Deana laughed, then pulled a bundle of magazines from her purse: Vogue, Glamour, Entertainment Weekly, and the like, dated castoffs from the beauty parlor where she worked.
Colleen started thumbing a copy of Us Weekly and pointed to a spread of starlets on a red carpet. "She's hot."
"Damn straight. Check those legs," Deana said. "But lord, that's an ugly dress."
"Valentino, though," Colleen countered.
"Valentin-No is more like it. That outfit's a felony."
They continued like this over corn salad and sun tea, with Colleen dog-earing any image that made her feel jealous, or inspired, or depressed. Half an hour or so later, an alarm chimed on Deana's phone.
"That's the bell, kid," she said. "Gotta go."
Colleen ignored her and flipped another page.
"I realize that moodiness comes with the hormones," Deana said. "But if I wanted an hour full of mope, I'd go see my husband!"

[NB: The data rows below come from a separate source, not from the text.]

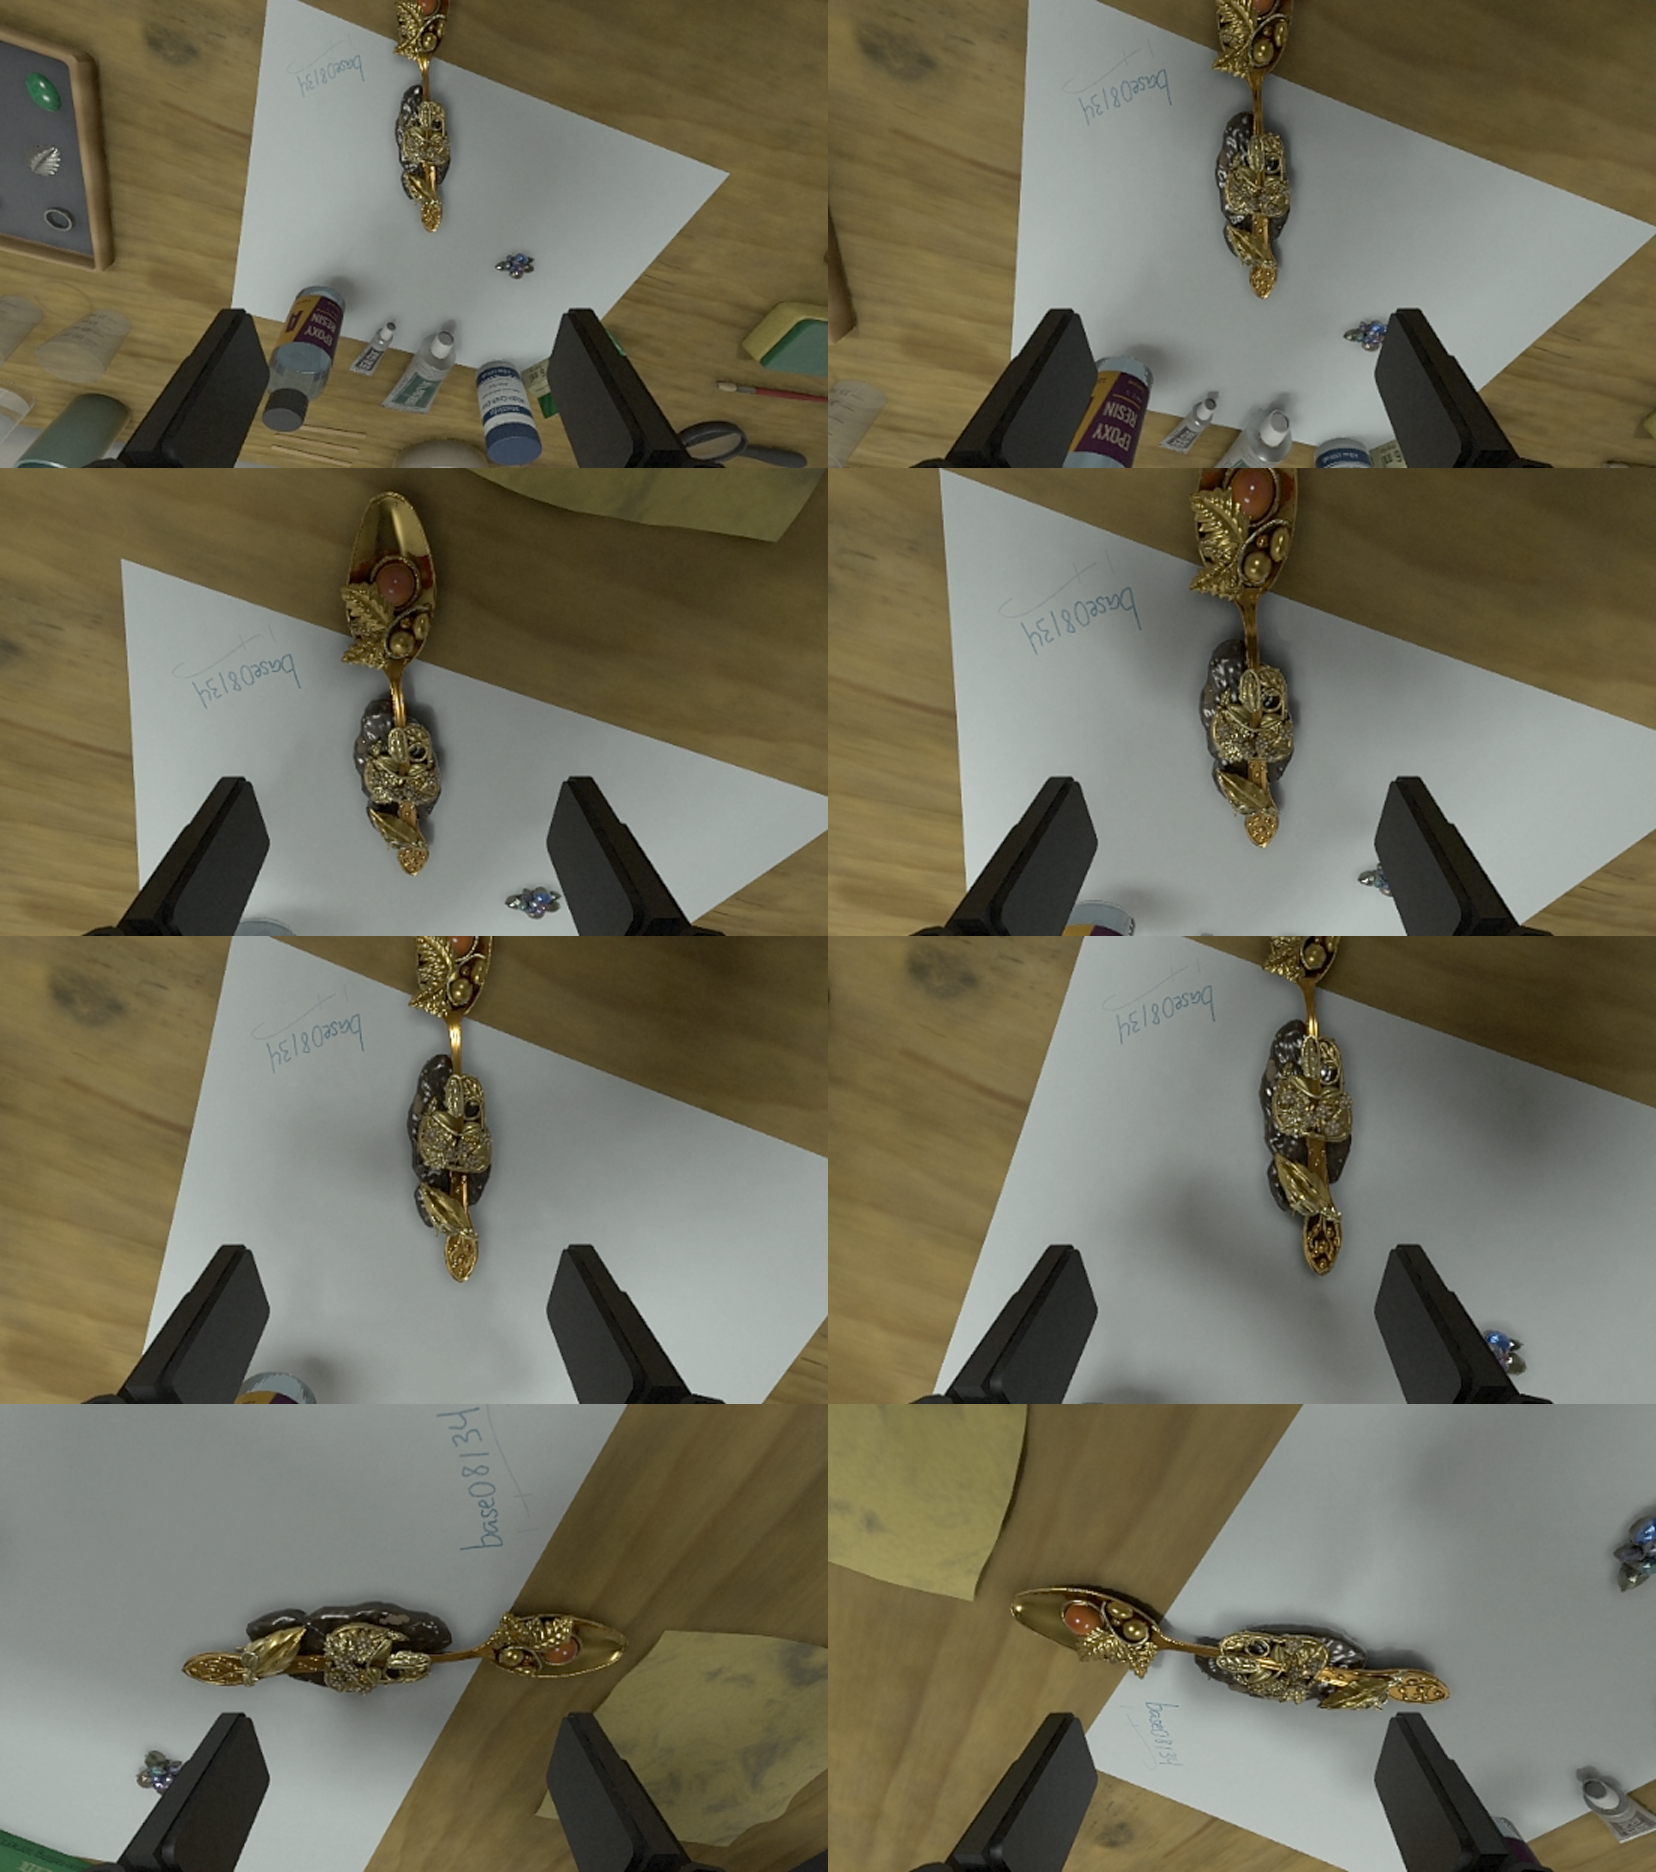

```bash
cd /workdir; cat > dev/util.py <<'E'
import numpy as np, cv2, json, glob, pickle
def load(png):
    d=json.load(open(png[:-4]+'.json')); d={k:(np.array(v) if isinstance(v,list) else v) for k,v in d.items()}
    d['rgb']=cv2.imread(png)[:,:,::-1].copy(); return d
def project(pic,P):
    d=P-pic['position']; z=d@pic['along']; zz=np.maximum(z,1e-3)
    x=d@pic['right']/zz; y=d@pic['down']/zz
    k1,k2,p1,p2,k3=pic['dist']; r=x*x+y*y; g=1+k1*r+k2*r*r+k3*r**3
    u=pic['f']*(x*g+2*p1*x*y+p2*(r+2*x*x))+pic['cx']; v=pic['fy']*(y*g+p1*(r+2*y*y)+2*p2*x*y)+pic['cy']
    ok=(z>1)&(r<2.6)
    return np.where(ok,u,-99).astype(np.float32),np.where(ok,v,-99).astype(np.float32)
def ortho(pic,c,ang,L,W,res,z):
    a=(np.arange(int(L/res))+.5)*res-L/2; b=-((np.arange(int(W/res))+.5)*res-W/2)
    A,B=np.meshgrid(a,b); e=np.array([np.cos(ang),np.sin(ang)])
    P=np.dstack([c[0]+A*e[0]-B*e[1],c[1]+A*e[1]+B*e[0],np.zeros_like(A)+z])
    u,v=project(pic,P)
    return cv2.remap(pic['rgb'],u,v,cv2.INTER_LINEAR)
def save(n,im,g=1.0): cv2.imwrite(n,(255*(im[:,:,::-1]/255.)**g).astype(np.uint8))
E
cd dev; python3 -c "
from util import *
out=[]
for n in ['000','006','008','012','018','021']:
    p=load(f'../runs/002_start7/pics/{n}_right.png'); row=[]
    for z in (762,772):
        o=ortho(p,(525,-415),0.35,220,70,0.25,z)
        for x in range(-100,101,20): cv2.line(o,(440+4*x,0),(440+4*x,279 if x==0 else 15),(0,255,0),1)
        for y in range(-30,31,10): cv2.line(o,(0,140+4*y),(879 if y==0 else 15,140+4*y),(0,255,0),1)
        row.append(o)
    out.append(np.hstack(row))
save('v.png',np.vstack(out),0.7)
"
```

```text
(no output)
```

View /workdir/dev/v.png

Colleen glanced up. "You promised it'd get better."
"I still do. You're just feelin' cagey." Deana rapped on the table, then stood up. "As soon as those babies get here, it'll be like your heart's outside your body. Exposed. Alive. Devastated by love. You won't have another want on the planet."
"Right," Colleen said.
Deana helped Colleen to her feet, then beckoned a goodbye hug. Breasts and bellies, their breathing syncopated, things got woozy and still, and safe. Deana ran her chin against Colleen's neck, taking in the scent of that cocoa butter lotion. As their fingers flared on each other's backs, the kitchen fell silent enough to broadcast Colleen's swallow.